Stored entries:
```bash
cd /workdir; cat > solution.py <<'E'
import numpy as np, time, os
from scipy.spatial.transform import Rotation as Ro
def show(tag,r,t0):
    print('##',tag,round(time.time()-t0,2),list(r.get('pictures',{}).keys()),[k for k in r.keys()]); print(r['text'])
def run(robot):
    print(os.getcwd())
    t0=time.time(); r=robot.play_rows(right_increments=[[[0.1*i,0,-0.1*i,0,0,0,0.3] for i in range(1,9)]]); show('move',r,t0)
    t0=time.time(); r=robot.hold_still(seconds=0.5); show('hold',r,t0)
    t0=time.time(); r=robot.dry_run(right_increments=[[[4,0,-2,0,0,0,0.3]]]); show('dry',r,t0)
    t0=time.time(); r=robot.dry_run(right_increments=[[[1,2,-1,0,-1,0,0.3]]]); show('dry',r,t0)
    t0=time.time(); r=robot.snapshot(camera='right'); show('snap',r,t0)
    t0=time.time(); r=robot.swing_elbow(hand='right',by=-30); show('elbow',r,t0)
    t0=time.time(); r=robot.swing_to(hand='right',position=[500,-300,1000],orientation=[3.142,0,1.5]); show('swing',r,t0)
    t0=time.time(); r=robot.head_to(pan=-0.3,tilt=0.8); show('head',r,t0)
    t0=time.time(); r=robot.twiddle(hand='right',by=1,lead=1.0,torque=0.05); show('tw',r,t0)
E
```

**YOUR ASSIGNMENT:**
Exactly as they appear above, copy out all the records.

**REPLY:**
```bash
cd /workdir; cat > solution.py <<'E'
import numpy as np, time, os
from scipy.spatial.transform import Rotation as Ro
def show(tag,r,t0):
    print('##',tag,round(time.time()-t0,2),list(r.get('pictures',{}).keys()),[k for k in r.keys()]); print(r['text'])
def run(robot):
    print(os.getcwd())
    t0=time.time(); r=robot.play_rows(right_increments=[[[0.1*i,0,-0.1*i,0,0,0,0.3] for i in range(1,9)]]); show('move',r,t0)
    t0=time.time(); r=robot.hold_still(seconds=0.5); show('hold',r,t0)
    t0=time.time(); r=robot.dry_run(right_increments=[[[4,0,-2,0,0,0,0.3]]]); show('dry',r,t0)
    t0=time.time(); r=robot.dry_run(right_increments=[[[1,2,-1,0,-1,0,0.3]]]); show('dry',r,t0)
    t0=time.time(); r=robot.snapshot(camera='right'); show('snap',r,t0)
    t0=time.time(); r=robot.swing_elbow(hand='right',by=-30); show('elbow',r,t0)
    t0=time.time(); r=robot.swing_to(hand='right',position=[500,-300,1000],orientation=[3.142,0,1.5]); show('swing',r,t0)
    t0=time.time(); r=robot.head_to(pan=-0.3,tilt=0.8); show('head',r,t0)
    t0=time.time(); r=robot.twiddle(hand='right',by=1,lead=1.0,torque=0.05); show('tw',r,t0)
E
```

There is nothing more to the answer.